Appellee, Continental Constructors, Inc., sued, in Travis County, Texas, the Texas Parks and Wildlife Department and appellant Bernard Johnson, Inc. The suit arose out of appellee’s construction of a bulkhead at Lake Livingston, Texas under a contract between appellee and the Department. The contract called for construction of the bulkhead to plans and specifications prepared by appellant and contained other provisions which allegedly gave appellant certain powers and duties as “the architect/engineer.”
Appellant interposed a plea of privilege to be sued in Harris County, its “residence” for venue purposes. Tex.Rev.Civ.Stat.Ann. art. 1995 (1964). The “residence” of the Department, for venue purposes, is Travis County.
The trial court denied appellant’s plea of privilege after hearing and sustained appel-lee’s controverting plea to the effect that venue in Travis County was proper as to both defendants under exception four of article 1995. That exception provides, rather simply for our purposes, that if two defendants reside in different counties, suit may be brought in the county where either defendant resides. Appellee proved a pri-ma facie case against the Department, a “resident” of Travis County, and contends appellant must, therefore, under exception four, submit to venue in the county. Appellant resists based upon the interpretation given exception four in Stockyards National Bank v. Maples, 127 Tex. 633, 95 S.W.2d 1300 (1936).
Appellant admits appellee was not required to establish, by extrinsic evidence, a prima facie case against appellant, the nonresident defendant; rather, the issue of venue in the present circumstances must be determined solely upon this proposition of law: Do the allegations of appellee’s petition and controverting plea show a cause of action against appellant which is either: (1) a joint claim against the appellant and the Department; or (2) a cause of action growing out of the same transaction and so intimately connected with the claim against the Department that the two should be joined under “the rule intended to avoid a multiplicity of suits?” Id.

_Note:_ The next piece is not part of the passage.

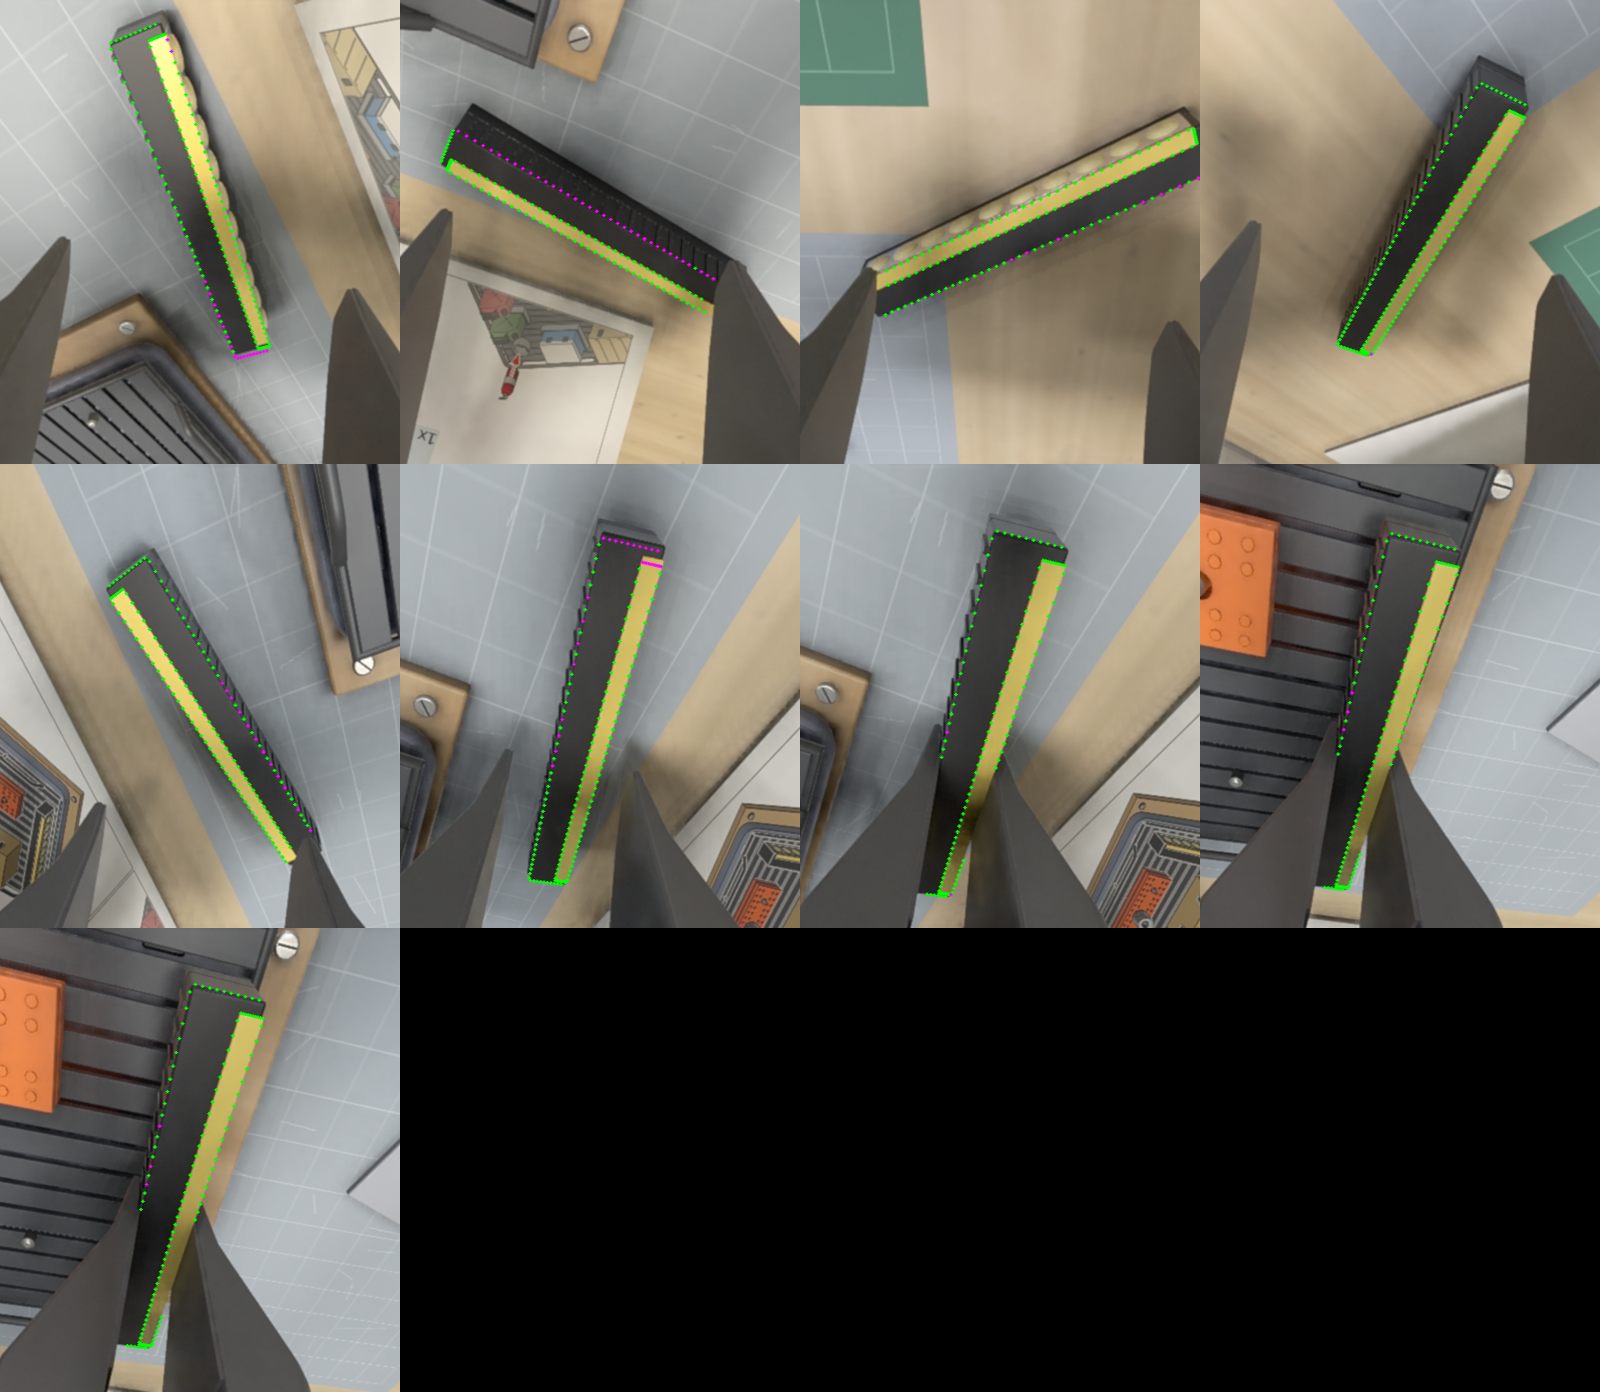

An examination of appellee’s controverting plea reveals that it incorporates by reference all the allegations contained in ap-pellee’s petition. The petition, in turn, asserts against the Department, the resident defendant, two causes of action in contract: (1) appellee fully performed the bulkhead contract and its work thereunder had been finally accepted by the Department; the completion of the work required extra fill material which appellee supplied; the bulkhead contract expressly required the Department to pay for the extra material; and, the Department breached the bulkhead contract by refusing to pay for it; and (2) the bulkhead failed, although built to contract plans and specifications, whereupon the Department requested that appellee re[367]*367build it; an unnamed agent or representative of the Department represented that the Department would pay for the rebuilding; appellee rebuilt the bulkhead; and, the Department breached this concomitant oral contract by refusing to pay the reasonable value of appellee’s work in making the requested repairs.
With respect to the claims alleged by appellee against appellant, the non-resident defendant, the petition reveals an intent to allege a cause of action in negligence and one for breach of contract.
In setting forth its claim of negligence, appellee makes the following allegations: appellant was engaged by the Department to serve as architect on the bulkhead project; appellant prepared the pertinent plans and specifications; under the terms of the bulkhead contract, appellant was made responsible for the general administration of the contract as the “representative” of the Department during construction; and, appellant was negligent, the negligence being alleged in the following words:
Plaintiff would show that said Defendant failed to properly administer the Bulkhead Project. Due to the failure of said Defendant to properly process the change orders and administer said Project, Plaintiff suffered extensive delays and the increased costs resulting therefrom. Said Defendant abrogated its responsibilities in supervising and administering the Bulkhead Project. The acts and/or omissions on the part of said Defendant constitute negligence as that term is understood in law. Such negligence proximately caused Plaintiff’s damages, which Plaintiff would show greatly exceed the minimum jurisdictional limits of this court.
Appellee’s claim for breach of contract is stated as follows:
Pleading further, and in the alternative, Plaintiff would show that the Defendant, Bernard Johnson, Incorporated, failed to perform the responsibilities delegated to it under the Bulkhead Contract. Specifically, said Defendant failed to properly supervise and administer the Bulkhead Project. As a result of such failure, said Defendant breached said contract thereby causing Plaintiff’s damages as herein referenced.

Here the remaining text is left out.